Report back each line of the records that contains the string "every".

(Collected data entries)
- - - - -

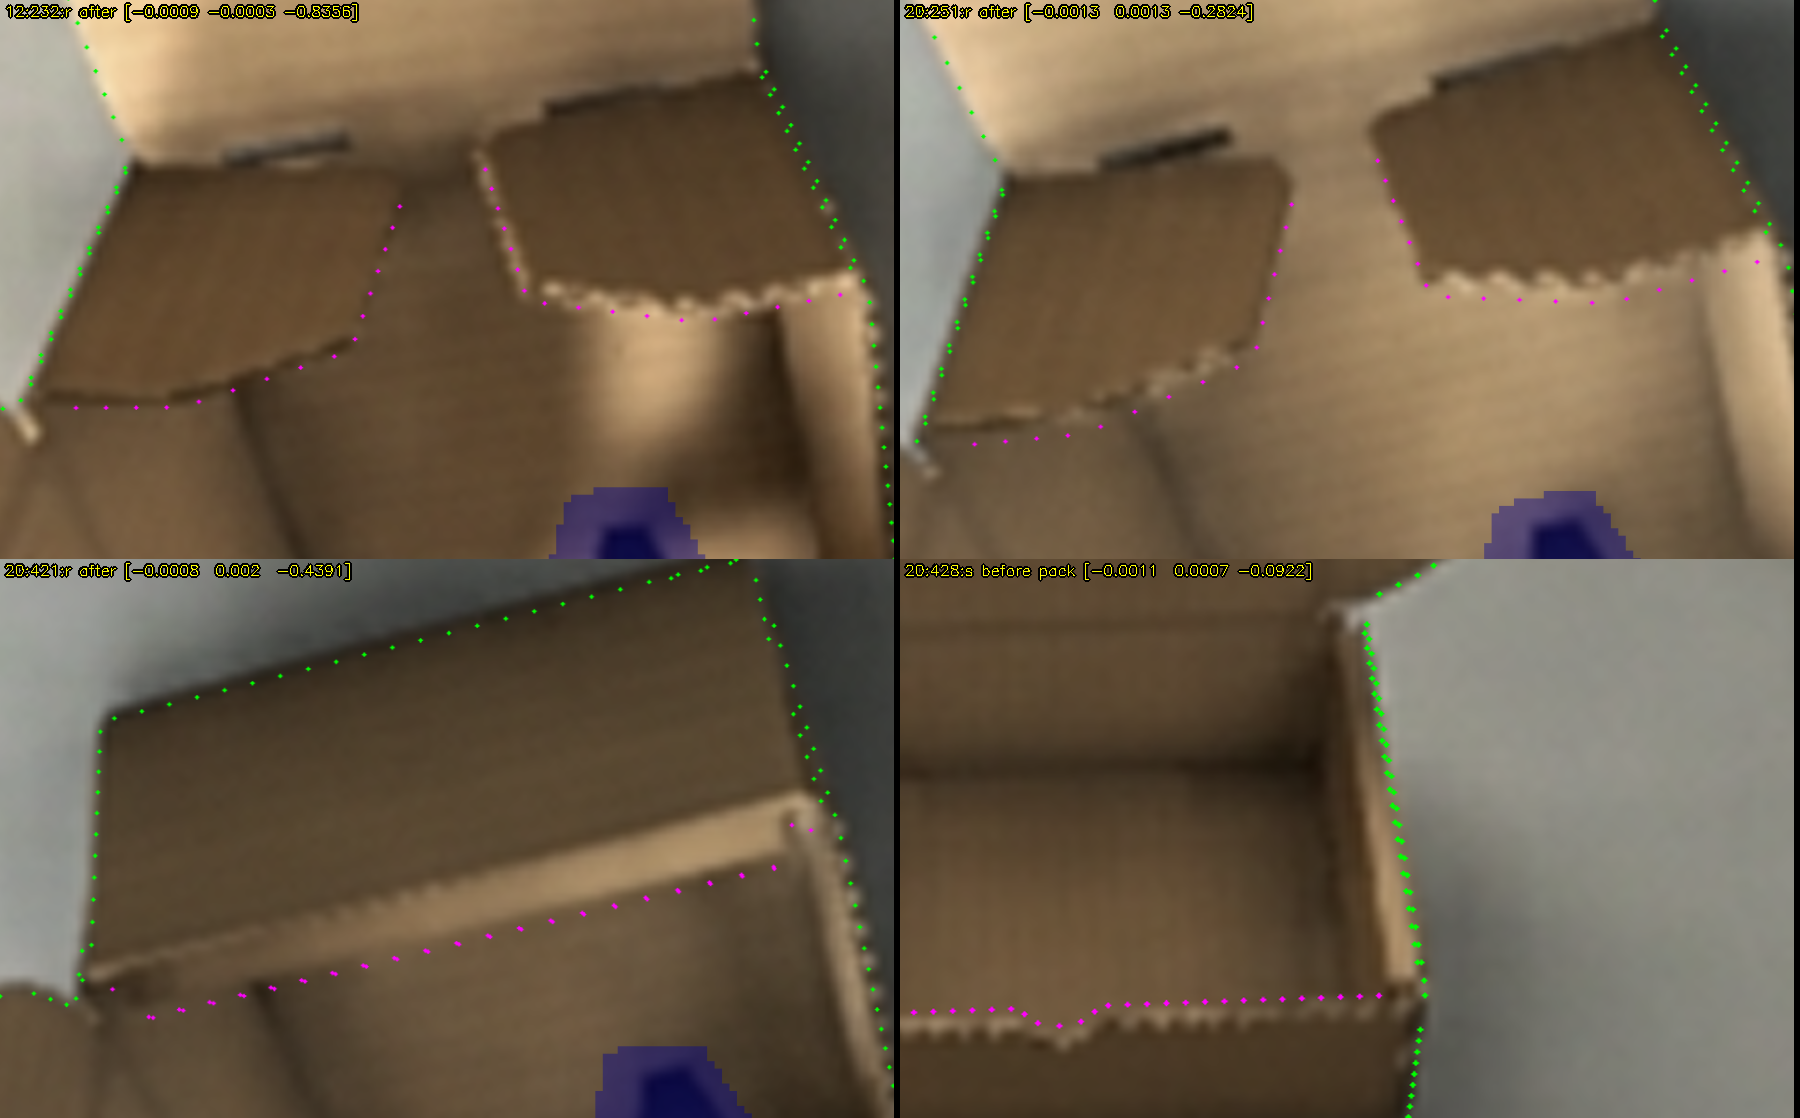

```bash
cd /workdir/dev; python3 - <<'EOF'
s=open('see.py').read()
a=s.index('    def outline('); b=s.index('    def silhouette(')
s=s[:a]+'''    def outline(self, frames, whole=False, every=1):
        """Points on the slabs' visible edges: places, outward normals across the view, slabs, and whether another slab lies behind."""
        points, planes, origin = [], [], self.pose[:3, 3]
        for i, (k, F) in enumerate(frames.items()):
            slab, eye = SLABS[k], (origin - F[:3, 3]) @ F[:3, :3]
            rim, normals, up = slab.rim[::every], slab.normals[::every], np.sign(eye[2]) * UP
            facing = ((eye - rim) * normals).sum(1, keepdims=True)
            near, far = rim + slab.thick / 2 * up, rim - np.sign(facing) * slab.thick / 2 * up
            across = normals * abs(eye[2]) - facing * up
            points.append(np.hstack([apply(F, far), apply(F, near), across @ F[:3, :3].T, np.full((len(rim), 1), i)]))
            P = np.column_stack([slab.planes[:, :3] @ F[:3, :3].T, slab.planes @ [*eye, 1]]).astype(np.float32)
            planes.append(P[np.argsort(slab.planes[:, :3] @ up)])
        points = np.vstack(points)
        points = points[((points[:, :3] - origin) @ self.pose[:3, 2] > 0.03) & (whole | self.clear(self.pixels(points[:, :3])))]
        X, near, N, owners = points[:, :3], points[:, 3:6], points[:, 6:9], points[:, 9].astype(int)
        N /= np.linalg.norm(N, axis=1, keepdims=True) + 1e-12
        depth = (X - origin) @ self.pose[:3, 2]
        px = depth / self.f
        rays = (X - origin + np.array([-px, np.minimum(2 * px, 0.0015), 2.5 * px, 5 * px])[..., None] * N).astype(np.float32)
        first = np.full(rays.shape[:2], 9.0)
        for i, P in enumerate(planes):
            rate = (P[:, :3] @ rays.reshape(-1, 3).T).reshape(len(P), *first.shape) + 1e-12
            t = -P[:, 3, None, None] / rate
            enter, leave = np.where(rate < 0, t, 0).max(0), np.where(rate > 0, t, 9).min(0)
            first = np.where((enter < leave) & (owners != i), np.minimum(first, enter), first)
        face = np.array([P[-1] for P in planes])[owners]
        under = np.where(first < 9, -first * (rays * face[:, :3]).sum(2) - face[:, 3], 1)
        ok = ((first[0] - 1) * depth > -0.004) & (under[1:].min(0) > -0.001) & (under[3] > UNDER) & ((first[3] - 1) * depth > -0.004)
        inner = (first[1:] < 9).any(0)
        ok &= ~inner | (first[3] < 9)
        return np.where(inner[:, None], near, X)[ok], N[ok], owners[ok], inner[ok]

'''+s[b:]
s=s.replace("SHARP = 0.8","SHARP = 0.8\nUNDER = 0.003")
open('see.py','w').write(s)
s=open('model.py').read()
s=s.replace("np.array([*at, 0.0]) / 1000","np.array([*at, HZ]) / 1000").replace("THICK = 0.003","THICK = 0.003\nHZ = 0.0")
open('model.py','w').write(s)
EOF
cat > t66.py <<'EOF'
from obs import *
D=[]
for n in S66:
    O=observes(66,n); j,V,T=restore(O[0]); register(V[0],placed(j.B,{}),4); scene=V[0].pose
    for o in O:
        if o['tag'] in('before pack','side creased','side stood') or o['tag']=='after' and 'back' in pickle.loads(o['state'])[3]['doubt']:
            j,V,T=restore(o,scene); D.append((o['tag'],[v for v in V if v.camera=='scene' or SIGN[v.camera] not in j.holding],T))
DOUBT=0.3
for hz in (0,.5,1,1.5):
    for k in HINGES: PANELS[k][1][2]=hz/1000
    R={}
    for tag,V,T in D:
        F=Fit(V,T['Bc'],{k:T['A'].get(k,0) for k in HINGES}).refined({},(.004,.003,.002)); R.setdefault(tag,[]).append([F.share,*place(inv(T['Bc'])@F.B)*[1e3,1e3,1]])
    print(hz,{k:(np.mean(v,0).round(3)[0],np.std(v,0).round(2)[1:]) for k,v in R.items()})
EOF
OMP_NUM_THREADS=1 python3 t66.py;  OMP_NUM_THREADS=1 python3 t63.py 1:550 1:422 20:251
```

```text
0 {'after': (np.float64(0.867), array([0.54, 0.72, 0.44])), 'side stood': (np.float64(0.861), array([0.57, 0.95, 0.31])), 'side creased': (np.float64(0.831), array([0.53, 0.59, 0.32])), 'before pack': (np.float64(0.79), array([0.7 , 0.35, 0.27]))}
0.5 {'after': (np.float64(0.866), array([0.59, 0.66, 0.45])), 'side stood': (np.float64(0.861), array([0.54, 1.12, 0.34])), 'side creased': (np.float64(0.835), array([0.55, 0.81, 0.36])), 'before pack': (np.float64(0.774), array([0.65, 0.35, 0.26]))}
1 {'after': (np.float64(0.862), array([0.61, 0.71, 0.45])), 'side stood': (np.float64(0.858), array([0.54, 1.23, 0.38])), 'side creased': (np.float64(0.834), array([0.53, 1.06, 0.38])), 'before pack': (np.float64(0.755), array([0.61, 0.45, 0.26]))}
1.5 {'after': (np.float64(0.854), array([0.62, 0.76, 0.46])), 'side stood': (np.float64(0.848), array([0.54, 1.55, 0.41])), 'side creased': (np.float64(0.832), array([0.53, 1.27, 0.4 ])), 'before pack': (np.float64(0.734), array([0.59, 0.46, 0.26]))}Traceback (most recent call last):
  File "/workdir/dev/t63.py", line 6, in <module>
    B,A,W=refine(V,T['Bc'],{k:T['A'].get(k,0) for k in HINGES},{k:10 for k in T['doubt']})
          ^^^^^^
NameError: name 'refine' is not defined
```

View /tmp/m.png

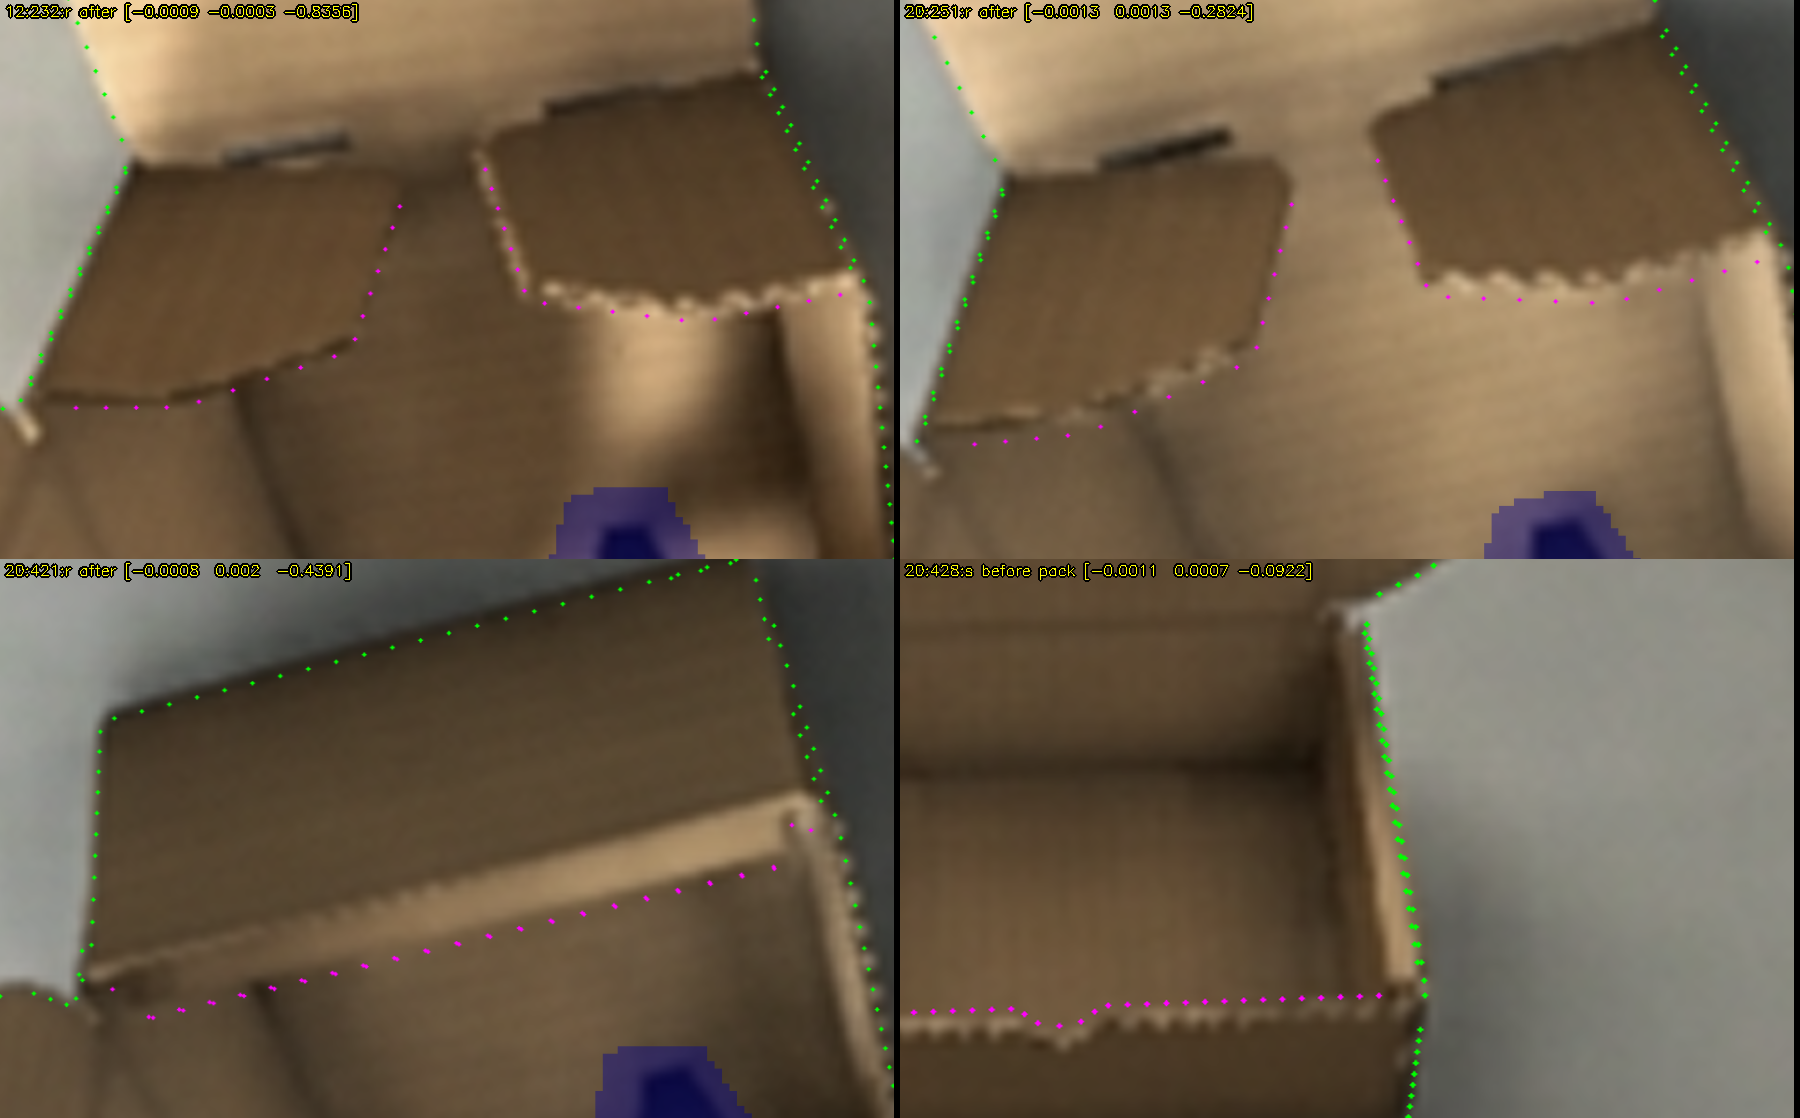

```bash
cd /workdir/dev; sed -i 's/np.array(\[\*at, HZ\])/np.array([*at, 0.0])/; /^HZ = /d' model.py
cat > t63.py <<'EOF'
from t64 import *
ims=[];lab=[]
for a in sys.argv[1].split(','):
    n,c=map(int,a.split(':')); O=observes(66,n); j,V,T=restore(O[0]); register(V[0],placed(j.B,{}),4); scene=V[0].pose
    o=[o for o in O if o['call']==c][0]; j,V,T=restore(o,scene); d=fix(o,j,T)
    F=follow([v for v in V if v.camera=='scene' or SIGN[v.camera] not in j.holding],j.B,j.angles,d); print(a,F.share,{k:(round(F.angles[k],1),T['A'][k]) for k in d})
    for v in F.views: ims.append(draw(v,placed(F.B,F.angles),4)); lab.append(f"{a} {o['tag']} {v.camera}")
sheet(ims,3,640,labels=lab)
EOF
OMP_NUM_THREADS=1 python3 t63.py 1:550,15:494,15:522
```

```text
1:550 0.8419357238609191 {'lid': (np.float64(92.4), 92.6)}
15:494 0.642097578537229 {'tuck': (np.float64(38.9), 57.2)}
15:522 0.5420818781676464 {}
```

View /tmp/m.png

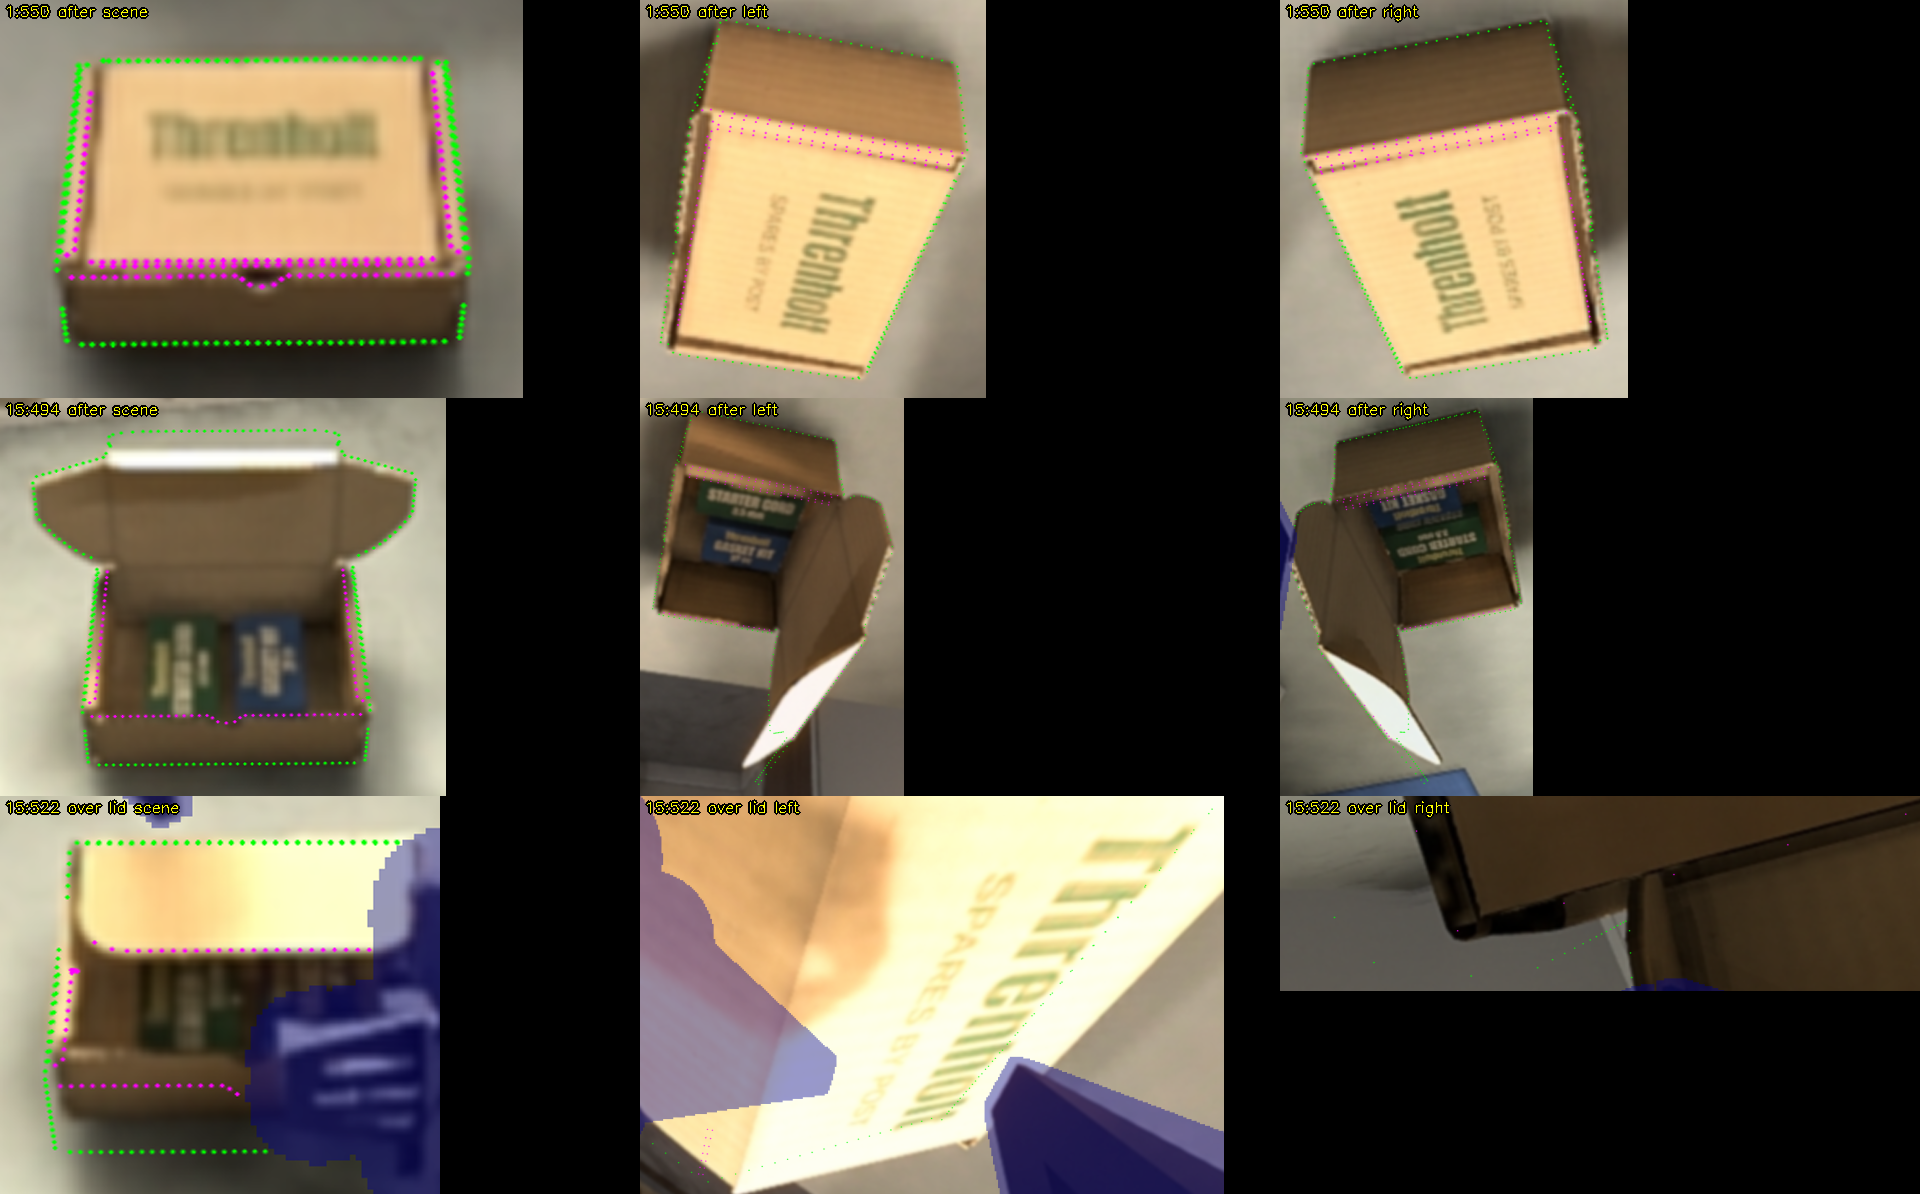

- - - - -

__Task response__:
s=s[:a]+'''    def outline(self, frames, whole=False, every=1):
            rim, normals, up = slab.rim[::every], slab.normals[::every], np.sign(eye[2]) * UP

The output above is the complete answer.